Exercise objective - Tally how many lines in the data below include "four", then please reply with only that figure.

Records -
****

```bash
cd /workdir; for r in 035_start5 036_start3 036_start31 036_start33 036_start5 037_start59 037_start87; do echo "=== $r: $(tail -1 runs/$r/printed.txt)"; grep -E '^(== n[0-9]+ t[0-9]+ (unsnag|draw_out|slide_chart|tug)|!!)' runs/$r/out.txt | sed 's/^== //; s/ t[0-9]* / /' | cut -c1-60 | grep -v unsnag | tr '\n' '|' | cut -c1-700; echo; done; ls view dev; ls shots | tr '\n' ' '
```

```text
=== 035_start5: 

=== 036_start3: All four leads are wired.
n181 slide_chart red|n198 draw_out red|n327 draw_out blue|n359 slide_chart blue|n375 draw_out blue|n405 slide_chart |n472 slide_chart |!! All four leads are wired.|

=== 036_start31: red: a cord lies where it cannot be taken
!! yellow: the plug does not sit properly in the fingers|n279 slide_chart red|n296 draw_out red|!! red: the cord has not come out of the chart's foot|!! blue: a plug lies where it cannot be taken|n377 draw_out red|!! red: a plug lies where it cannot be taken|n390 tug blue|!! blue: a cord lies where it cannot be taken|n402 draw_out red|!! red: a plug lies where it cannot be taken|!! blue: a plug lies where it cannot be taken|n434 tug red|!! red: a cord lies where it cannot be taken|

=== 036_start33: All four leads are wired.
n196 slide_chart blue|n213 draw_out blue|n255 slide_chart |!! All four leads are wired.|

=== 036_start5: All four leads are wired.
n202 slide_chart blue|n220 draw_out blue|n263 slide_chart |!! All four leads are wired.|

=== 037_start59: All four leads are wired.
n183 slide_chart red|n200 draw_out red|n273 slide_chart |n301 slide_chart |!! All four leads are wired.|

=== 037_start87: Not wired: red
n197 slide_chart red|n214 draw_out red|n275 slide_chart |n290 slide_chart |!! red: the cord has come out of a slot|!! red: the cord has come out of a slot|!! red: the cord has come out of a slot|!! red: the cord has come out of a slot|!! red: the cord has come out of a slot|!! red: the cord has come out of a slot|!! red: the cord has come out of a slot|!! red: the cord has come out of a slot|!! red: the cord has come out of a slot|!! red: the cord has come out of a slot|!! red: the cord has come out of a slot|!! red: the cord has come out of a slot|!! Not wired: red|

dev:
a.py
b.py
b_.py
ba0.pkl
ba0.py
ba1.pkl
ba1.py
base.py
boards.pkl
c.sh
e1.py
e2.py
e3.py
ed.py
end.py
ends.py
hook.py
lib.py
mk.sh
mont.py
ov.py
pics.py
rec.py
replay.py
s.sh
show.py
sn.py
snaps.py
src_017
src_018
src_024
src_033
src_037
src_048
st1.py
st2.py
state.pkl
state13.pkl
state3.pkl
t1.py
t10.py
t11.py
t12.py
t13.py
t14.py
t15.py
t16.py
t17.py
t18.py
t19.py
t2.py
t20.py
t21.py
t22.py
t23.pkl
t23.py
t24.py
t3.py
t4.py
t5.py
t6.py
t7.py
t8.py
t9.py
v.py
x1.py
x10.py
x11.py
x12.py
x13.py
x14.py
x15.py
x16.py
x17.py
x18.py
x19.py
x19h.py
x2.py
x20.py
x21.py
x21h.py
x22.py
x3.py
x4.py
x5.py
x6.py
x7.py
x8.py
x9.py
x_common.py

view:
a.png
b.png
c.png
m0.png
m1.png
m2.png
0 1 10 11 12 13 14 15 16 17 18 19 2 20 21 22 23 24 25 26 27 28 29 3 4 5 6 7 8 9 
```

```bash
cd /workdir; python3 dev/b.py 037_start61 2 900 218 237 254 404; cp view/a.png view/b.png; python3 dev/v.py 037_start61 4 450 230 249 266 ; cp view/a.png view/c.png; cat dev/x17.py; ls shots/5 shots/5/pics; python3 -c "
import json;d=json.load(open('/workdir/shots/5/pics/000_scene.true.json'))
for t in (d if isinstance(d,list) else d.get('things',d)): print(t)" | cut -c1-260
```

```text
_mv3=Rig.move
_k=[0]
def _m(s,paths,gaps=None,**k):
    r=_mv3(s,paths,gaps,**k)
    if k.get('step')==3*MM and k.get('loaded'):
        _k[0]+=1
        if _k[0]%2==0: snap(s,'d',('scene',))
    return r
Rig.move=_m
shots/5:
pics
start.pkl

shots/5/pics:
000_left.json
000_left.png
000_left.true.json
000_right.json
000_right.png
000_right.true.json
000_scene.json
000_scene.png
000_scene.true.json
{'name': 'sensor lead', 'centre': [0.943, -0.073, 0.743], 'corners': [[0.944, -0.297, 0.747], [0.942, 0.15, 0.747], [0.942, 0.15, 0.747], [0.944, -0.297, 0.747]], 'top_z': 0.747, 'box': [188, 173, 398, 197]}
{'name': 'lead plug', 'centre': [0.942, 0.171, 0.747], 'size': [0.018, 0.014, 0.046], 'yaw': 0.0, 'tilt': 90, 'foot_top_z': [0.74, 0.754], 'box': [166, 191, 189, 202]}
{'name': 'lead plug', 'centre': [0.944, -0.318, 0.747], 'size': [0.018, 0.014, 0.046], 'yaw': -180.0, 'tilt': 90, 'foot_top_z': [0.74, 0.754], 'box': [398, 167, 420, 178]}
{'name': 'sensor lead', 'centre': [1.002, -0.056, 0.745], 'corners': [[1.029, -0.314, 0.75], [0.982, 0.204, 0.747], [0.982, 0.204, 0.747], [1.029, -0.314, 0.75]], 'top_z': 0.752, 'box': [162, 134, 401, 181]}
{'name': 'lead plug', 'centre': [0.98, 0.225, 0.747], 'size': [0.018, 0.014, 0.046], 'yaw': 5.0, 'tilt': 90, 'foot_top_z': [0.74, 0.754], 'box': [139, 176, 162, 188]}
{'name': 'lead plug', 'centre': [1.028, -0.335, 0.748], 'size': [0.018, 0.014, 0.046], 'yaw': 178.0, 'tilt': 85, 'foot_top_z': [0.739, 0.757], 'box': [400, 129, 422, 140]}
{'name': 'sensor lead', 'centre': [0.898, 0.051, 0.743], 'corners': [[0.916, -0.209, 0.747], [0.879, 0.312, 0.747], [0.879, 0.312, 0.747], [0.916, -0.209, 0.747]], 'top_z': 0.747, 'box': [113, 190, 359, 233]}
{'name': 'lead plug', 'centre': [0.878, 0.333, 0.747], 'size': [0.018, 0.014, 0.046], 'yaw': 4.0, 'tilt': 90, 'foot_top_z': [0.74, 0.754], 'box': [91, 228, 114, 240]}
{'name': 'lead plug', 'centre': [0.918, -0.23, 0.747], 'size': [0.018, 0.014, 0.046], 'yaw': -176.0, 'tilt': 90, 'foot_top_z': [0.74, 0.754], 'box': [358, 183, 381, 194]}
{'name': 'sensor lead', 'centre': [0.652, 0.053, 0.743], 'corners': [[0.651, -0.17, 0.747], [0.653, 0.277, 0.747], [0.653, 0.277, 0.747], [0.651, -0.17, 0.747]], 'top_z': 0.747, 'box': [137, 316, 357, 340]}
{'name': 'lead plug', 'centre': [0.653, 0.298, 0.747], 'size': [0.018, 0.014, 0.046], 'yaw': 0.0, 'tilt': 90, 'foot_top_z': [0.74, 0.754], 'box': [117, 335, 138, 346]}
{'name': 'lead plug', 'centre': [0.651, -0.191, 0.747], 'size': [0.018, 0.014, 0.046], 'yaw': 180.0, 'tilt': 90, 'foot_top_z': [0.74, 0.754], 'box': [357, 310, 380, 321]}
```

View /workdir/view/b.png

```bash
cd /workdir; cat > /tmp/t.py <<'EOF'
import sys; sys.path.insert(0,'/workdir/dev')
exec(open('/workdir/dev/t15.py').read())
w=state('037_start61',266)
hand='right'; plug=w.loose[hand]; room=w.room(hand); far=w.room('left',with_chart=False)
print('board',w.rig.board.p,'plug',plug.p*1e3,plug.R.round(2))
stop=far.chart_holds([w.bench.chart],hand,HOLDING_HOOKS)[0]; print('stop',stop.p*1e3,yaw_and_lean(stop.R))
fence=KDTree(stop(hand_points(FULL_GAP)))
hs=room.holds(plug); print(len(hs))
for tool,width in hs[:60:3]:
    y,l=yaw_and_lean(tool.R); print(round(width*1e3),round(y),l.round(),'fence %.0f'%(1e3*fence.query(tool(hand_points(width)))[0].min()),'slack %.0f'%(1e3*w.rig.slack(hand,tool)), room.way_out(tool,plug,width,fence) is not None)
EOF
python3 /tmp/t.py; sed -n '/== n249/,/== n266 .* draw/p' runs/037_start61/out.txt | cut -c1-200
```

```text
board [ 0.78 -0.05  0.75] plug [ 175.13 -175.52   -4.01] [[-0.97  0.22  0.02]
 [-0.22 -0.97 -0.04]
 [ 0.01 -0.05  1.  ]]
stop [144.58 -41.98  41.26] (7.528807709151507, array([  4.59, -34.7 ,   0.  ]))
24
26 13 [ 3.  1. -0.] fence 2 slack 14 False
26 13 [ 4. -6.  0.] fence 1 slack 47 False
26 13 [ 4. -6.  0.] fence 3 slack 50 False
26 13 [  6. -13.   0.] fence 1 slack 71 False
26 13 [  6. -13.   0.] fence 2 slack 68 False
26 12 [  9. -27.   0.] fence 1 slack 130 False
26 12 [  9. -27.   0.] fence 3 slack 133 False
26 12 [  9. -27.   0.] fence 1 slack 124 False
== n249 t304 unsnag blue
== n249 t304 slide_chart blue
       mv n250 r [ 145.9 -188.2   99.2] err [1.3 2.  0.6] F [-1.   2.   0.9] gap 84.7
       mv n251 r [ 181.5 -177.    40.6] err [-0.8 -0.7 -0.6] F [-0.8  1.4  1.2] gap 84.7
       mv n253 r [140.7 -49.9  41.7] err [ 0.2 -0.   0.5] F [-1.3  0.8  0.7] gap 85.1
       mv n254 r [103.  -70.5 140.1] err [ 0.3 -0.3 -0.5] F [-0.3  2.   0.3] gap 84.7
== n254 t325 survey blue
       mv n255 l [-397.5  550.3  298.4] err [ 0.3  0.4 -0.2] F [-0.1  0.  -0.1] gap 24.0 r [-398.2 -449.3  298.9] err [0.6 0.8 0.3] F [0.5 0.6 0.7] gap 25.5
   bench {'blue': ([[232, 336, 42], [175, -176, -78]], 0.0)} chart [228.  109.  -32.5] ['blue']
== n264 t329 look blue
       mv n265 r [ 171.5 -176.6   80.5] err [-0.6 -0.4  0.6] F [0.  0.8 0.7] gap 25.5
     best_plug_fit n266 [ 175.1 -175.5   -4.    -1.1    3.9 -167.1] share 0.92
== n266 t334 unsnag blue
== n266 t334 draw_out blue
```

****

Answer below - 8